I tried a new vegetarian product today from Meatless Select. The product is Fishless Tuna, and it makes a very nice tuna casserole for vegetarians. Fishless Tuna Casserole

Serves 5.


  • 8 oz tricolor or plain dry rotini pasta
  • 2-5 oz cans Meatless Select Fishless Tuna
  • 2 Tbsp vegan or dairy butter
  • 1 c celery, chopped
  • 1/2 c onion, chopped
  • 1/2 c bell pepper, chopped
  • 1-4 oz can mushrooms, drained (reserve liquid)
  • 1 c frozen peas
  • 1-10 oz can condensed Cream of Mushroom soup
  • 3/4 c milk (approximate)
  • 1 Tbsp soy sauce
  • 1 tsp savory or rosemary
  • 1/2 tsp salt
  • 1/4 tsp coarse black pepper
  • 1/2 tsp paprika


  1. Preheat oven to 375 degrees F and generously butter an 11 x 7 x 2 inch baking dish or larger.
  2. Cook pasta according to package directions for “al dente”.
  3. Place tuna in a fine strainer and rinse well.
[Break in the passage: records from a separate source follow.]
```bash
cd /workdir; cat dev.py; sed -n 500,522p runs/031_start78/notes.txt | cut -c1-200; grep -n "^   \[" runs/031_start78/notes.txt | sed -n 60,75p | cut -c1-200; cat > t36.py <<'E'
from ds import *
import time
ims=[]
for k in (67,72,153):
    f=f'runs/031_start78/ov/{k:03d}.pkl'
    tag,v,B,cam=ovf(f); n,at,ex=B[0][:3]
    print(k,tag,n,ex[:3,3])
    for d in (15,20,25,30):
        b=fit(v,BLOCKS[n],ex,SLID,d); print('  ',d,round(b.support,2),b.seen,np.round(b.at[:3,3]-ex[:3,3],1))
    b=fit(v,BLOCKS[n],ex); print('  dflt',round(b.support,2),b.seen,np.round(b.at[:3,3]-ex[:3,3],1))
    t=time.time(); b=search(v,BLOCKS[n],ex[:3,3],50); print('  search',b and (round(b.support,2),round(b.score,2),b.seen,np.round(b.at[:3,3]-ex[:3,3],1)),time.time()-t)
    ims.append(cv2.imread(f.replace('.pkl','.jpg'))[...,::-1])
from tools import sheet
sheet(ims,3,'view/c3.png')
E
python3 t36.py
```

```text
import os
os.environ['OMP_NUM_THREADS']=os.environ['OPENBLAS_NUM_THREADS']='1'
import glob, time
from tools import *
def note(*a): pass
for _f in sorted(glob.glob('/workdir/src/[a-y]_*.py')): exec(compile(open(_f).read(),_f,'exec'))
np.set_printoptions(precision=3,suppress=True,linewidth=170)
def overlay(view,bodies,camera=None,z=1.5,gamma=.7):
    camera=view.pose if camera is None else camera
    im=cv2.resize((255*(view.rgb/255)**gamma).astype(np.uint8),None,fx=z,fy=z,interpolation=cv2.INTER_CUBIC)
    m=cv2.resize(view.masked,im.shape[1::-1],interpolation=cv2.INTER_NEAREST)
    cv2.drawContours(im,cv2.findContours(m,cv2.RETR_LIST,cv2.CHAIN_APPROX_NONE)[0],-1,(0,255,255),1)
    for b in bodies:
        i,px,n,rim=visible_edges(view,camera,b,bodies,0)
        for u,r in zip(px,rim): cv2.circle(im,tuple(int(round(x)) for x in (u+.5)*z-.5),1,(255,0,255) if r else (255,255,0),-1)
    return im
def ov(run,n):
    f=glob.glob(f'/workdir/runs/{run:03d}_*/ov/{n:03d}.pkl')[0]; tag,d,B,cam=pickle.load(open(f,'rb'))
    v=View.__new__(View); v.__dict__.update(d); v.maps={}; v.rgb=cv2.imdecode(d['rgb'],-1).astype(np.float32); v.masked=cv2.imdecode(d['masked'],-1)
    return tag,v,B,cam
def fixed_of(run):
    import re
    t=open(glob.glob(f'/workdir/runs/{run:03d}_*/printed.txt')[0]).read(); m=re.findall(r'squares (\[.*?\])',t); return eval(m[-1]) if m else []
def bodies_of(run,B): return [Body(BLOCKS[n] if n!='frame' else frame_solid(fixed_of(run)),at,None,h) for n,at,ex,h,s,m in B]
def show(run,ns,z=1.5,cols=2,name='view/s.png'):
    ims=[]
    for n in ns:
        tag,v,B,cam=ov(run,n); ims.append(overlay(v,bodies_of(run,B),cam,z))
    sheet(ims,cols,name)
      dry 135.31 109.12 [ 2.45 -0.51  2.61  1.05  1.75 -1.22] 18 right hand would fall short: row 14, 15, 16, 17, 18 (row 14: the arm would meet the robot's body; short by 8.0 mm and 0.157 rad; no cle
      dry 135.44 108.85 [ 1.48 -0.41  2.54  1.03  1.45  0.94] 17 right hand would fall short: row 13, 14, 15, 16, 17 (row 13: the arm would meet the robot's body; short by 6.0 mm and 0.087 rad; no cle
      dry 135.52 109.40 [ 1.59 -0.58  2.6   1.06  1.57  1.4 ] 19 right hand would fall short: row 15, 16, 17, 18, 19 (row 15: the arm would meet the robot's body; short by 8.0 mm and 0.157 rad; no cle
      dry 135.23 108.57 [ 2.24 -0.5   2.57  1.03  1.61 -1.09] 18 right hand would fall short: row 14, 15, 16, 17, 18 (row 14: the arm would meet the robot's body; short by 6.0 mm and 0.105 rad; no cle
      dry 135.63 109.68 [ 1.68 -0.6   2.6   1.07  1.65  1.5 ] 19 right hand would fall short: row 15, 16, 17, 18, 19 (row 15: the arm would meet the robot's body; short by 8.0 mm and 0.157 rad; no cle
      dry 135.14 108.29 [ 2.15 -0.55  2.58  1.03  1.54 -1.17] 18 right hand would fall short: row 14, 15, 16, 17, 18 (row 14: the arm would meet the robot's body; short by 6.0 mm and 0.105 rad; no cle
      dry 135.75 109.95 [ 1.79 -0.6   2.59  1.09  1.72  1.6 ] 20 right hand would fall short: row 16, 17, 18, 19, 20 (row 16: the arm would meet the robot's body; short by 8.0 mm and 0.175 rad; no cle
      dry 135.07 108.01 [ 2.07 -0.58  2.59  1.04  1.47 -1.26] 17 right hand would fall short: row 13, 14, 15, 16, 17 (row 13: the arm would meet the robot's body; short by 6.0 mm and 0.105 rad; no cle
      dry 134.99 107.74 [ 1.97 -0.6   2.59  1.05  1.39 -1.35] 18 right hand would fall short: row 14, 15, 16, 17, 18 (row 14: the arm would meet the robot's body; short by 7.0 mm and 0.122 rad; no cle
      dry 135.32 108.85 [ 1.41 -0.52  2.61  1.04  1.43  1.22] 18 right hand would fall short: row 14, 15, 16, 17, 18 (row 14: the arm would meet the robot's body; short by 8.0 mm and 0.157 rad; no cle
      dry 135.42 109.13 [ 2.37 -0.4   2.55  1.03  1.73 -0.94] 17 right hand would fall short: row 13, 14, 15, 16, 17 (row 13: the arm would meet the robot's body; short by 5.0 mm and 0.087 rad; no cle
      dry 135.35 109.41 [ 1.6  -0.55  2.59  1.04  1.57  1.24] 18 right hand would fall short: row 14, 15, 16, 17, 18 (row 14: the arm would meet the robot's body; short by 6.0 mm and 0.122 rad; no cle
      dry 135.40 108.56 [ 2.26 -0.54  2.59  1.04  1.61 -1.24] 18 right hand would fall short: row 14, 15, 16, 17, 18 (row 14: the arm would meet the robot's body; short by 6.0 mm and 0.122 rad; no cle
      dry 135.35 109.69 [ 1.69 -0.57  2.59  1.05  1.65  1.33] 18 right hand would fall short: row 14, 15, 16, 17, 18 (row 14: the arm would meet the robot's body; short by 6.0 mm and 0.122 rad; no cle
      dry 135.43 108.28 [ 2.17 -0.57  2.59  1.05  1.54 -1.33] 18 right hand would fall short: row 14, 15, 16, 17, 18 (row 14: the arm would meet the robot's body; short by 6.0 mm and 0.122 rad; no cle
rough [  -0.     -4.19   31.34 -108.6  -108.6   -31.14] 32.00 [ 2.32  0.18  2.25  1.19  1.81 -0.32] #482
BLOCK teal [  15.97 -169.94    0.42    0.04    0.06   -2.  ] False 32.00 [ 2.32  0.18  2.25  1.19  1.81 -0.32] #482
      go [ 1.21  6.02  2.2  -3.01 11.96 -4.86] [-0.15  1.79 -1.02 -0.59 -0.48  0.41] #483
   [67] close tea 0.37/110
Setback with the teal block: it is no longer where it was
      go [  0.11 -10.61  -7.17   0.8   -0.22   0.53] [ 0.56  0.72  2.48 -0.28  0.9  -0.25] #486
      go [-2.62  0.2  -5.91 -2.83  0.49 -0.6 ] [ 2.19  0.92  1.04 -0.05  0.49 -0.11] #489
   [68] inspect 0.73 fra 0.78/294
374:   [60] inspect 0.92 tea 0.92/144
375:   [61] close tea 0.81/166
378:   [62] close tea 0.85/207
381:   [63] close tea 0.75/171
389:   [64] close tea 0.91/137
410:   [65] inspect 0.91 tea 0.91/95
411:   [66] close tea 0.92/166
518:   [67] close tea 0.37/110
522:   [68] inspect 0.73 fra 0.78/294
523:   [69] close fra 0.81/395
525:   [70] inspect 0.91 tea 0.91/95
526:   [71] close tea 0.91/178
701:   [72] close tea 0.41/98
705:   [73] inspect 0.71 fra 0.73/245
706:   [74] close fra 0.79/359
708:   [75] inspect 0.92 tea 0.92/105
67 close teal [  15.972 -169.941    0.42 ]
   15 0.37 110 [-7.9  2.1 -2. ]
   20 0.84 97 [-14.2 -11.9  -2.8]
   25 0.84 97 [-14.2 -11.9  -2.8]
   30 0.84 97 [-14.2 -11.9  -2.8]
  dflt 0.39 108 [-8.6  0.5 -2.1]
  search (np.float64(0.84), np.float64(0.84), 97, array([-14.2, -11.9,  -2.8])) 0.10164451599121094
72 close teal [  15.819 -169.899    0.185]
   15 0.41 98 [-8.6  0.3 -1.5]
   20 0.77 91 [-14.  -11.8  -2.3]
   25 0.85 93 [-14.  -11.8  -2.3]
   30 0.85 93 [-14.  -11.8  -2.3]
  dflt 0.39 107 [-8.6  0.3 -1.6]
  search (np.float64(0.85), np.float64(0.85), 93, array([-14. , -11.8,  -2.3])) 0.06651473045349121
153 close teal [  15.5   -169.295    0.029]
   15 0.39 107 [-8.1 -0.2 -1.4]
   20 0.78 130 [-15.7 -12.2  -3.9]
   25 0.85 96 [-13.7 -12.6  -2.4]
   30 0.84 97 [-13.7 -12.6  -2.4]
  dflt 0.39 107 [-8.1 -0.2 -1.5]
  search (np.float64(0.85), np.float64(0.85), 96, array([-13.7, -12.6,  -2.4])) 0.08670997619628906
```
Drain and set aside.
  4. In a large skillet over medium heat, melt the butter and saute the celery, onion, bell pepper, and mushrooms for 4 minutes. Remove from heat and stir in the peas and tuna.
  5. In a small bowl, whisk together the Cream of Mushroom soup, the canned mushroom broth plus milk to equal one cup, the soy sauce, savory, salt and pepper.
  6. Spread the skillet mixture evenly in the prepared baking dish. Evenly pour the mushroom soup mixture on top and pat down with a spoon. Sprinkle with paprika.
  7. Bake uncovered 30 minutes. Serve hot.